音質は「明るい、素直、見た目が良くて正直」と、まるで婚活女子のプロフィールのようだ。
それゆえあらゆる機器に使用され結果を出しているのだろう。
つまりこれを使えば「間違いない」のだ。
しかしFender HOTROD DeluxeのカップリングコンデンサーをすべてこのMKT-1813(イエロー)に交換したものを鳴らしたことがあるがそのアンプは私的に大変つまらない音であった。
Fender 特有の深みが有って艶っぽい粘りが全部消え去って、単純明快ストレートなまるでトランジスターアンプのような反応の良い音になっていた。

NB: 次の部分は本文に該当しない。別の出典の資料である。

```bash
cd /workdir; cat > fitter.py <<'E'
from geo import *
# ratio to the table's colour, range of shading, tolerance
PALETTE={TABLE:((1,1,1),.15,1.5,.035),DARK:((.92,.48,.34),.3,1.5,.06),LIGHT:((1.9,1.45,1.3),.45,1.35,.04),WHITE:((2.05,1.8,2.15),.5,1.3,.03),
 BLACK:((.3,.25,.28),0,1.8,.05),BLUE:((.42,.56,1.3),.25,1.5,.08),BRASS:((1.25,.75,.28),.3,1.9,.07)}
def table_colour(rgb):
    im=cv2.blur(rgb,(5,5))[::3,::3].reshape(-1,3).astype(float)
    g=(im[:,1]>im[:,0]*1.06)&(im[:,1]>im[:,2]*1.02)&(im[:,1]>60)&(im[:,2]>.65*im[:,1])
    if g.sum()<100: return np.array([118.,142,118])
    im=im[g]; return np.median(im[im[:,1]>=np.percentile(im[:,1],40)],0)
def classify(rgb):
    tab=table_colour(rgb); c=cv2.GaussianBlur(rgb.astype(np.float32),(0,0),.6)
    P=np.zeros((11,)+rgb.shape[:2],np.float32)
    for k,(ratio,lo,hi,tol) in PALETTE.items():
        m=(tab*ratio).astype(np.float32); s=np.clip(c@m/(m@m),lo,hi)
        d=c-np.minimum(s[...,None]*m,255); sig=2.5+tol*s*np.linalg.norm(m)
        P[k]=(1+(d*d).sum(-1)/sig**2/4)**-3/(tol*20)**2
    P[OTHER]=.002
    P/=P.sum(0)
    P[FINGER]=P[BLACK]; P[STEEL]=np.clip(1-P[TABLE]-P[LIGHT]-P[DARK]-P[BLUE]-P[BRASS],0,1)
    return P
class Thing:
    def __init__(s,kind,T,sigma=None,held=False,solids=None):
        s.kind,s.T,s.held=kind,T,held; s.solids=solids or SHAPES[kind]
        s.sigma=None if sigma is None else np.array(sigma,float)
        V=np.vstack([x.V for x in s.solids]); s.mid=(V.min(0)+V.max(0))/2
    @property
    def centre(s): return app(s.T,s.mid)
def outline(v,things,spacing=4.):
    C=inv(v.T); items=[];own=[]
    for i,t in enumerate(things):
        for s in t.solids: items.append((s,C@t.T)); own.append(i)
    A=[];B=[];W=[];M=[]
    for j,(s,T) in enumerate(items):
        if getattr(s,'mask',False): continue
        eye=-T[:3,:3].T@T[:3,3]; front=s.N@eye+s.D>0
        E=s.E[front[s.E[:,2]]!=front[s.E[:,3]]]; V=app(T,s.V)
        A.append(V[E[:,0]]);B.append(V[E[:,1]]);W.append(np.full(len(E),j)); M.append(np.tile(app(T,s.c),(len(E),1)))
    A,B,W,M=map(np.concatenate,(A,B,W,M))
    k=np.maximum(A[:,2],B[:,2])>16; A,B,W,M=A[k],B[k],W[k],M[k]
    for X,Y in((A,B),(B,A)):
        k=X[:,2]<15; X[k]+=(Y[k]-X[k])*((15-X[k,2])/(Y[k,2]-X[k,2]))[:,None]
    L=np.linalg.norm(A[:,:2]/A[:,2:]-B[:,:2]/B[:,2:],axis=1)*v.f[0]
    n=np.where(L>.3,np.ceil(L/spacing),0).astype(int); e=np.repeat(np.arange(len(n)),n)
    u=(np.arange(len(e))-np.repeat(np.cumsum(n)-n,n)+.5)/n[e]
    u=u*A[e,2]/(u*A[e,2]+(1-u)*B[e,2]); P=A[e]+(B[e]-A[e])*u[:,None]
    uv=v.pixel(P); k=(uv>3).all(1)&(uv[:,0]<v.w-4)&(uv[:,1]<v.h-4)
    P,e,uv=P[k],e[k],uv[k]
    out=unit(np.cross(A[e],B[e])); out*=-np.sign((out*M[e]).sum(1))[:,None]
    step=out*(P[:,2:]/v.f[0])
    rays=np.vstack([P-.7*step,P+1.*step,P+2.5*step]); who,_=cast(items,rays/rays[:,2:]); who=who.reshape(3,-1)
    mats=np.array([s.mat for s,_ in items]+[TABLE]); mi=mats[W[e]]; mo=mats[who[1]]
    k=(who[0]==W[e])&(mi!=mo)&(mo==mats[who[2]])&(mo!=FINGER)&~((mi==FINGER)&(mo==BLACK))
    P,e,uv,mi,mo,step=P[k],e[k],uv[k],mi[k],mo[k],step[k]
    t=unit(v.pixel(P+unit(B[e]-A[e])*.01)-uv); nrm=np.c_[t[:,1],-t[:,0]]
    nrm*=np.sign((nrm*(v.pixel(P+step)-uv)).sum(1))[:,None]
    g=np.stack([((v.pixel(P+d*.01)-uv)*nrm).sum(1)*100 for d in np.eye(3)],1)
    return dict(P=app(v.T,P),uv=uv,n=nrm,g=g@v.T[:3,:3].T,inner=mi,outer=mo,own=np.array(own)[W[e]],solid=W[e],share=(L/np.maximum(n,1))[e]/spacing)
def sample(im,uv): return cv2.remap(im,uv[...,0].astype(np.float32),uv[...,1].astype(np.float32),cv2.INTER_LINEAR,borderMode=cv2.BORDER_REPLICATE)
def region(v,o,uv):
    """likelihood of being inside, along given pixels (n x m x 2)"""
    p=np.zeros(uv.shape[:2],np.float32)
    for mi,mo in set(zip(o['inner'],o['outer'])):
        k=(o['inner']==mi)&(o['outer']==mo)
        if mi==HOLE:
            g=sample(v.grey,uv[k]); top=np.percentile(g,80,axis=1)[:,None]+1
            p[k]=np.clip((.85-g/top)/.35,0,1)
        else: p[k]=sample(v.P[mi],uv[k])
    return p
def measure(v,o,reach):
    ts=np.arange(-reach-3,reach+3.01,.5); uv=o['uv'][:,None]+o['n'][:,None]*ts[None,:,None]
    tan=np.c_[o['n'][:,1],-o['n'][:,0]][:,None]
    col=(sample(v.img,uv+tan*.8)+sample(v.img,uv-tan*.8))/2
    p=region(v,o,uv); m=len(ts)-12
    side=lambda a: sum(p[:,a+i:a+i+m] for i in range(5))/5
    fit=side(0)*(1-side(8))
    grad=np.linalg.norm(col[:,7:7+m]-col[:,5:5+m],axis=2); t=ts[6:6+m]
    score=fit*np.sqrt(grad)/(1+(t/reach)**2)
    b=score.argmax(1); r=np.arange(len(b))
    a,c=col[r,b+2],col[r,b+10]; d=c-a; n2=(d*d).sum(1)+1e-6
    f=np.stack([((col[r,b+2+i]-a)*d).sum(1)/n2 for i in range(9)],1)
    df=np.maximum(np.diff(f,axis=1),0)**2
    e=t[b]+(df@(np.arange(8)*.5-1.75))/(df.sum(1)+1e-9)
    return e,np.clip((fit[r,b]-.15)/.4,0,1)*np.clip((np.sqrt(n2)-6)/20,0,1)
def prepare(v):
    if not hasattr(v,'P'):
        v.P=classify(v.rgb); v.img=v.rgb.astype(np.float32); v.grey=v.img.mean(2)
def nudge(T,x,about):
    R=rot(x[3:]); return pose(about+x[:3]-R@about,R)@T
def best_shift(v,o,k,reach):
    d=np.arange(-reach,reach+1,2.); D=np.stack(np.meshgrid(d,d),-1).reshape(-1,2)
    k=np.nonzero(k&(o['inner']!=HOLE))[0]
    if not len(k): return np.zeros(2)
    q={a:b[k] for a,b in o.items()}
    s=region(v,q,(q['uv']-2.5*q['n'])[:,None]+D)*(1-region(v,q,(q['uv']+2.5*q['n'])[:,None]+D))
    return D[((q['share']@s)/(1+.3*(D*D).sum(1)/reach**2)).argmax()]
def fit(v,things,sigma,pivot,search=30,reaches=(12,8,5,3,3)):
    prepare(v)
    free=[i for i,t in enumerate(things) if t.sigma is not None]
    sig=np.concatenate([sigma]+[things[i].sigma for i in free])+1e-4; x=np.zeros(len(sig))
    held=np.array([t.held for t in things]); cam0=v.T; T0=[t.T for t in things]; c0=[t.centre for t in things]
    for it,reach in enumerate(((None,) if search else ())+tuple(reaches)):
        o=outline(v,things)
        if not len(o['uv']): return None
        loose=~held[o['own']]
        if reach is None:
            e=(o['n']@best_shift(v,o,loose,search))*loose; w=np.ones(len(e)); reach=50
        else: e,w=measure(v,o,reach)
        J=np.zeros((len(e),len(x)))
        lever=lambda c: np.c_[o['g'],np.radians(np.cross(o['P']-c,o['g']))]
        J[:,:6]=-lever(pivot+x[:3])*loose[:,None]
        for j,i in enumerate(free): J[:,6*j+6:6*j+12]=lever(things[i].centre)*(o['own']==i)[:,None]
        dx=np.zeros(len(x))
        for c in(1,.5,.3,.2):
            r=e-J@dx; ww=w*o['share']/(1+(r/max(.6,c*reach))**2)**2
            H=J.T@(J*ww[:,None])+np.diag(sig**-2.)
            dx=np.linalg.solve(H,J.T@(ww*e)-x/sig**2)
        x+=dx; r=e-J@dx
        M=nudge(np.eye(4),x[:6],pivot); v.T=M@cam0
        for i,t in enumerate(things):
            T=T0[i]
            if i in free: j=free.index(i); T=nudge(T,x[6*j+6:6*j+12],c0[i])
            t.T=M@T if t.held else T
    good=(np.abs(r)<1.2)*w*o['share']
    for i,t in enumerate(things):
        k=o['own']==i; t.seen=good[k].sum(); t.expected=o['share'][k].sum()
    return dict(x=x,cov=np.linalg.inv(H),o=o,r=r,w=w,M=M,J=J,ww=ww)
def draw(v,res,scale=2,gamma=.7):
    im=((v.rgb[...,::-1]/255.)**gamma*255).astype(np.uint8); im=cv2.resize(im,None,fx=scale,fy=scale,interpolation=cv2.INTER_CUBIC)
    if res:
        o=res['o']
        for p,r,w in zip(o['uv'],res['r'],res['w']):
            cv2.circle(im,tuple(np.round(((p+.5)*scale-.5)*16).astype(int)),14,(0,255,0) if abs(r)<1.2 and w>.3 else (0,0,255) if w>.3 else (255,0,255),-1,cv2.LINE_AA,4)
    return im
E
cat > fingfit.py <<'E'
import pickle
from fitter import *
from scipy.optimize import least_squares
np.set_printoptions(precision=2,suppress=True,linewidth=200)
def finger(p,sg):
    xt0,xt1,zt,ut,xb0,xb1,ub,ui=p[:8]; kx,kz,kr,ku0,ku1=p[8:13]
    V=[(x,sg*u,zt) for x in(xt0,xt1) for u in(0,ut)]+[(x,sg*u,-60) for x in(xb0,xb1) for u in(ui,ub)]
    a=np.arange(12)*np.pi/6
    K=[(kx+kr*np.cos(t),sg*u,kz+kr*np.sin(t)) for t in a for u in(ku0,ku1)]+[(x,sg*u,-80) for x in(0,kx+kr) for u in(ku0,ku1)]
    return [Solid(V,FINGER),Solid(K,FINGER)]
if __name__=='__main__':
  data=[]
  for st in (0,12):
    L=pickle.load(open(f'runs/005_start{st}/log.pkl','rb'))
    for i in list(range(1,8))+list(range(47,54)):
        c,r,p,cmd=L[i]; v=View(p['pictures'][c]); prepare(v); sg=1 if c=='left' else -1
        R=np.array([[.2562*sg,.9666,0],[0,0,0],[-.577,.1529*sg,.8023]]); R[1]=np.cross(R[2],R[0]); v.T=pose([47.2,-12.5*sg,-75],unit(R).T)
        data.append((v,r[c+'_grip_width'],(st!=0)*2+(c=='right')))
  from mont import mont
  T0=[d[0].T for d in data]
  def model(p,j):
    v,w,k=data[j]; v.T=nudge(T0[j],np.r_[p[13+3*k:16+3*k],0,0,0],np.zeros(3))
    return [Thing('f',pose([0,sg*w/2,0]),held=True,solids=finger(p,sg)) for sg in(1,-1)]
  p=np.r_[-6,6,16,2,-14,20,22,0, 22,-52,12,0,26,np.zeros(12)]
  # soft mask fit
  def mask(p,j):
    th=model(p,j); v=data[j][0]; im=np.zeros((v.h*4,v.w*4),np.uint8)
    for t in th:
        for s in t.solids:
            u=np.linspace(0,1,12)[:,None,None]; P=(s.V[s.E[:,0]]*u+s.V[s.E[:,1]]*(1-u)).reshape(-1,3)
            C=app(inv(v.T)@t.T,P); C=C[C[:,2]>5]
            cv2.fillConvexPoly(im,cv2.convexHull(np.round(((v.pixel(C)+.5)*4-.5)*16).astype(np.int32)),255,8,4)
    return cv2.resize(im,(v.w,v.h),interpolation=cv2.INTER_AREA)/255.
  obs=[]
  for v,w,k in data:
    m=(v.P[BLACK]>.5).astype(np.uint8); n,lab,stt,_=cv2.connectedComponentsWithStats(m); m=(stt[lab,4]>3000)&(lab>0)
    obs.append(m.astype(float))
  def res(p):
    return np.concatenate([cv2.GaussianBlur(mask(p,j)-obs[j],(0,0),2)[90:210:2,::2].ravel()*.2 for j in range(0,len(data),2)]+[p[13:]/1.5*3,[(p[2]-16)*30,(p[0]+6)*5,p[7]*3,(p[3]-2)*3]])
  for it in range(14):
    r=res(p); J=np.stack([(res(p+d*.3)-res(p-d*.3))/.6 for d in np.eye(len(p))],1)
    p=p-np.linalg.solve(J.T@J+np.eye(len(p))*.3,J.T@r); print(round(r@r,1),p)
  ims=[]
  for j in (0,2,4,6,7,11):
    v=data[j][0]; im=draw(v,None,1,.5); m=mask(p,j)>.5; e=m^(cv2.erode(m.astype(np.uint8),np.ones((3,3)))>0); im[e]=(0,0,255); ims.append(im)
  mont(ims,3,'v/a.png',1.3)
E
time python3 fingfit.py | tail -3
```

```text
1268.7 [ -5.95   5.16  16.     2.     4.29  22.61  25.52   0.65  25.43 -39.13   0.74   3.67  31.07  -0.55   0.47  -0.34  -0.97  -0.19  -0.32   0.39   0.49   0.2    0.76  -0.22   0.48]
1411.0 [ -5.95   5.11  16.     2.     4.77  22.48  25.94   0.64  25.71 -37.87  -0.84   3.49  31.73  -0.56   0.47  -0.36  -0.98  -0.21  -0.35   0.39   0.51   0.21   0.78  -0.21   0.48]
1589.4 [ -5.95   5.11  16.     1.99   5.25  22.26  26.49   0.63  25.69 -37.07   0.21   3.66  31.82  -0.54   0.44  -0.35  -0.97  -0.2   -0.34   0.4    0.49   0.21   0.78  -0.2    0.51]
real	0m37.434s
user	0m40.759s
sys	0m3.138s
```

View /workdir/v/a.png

これが良い事なのか悪い事なのかは実際に使用する人が判断すべき事だが、私が思ったことは「これじゃ別にFender じゃなくても良くね?」だった。
但し、ノイズは極小、本当に無駄な音が無くなって研ぎ澄まされた芯のある音だったのだが多少ふくよかで丸みのある音が私は好きなので残念と思った次第。
■ ERO KC-1853

正にHi-Fi機器のために作られたようなコンデンサーだ。その鮮やかな高音、スパっと切れの良い後味(ビールじゃないぞ)。
再生音の倍音さえこのコンデンサーの恩恵を受けて綺麗な透明感を醸し出す。
誘電体にポリカーボネイトを使用した無誘導タイプの傑作コンデンサーだ。
プリアンプのトーン回路やギターのハイパス回路など音像の彫りを深く鮮やかな余韻が欲しい場合によく使用している。
私的にかなり信頼度の高いコンデンサーだが残念ながら入手が少し難しくあまり種類が見つからない。
■ ERO KP-1834

ポリスチロールコンデンサー(国内で言うところのスチコン)。
誘導タイプなので高周波特性は無誘導タイプに一歩譲るが人間どころか犬の耳でもその違いは判断できまい。
意外と高耐圧タイプも出回っているようでフィルター補正やハイパス(特に真空管アンプ)に大変重宝する。
元々国産のスチコンは好きでノーブルやFujiコンや秋葉原で入手できる銅箔スチコンなどよく使用したがこのKP-1834を入手してから他のスチコンは使わなくなった。
基板に実装する際の国産スチコンの足の弱々しさにかなりの不安感があったし熱に弱い事もマイナス要因であったがこのKP-1834は内部電極から平べったい板状のリード線が出ていて大変安心感がある。
また薄平べったいリード線のため、フィルムの巻いてある部分にも隙間ができづらく容量誤差も少ない。
ここら辺が西ドイツならではの造りの良さと言ったところか。
少し柔らか目で自然な音なのでよくストラトのハイパス回路に使用した。
古いMarshallアンプのボリュームについているハイパスにも大変よろしい。
簡単ではあるが西ドイツ製のRoederstein(ERO)を紹介してみた。
次回は番外編(まだ続くのか、、、。)
フェチを自認する輩が見た事も聞いた事もないような国内外の激レア品を色々紹介したい。
それを楽しみに待っている時点であなたはすでにドロ沼に腰まで浸かっているのである。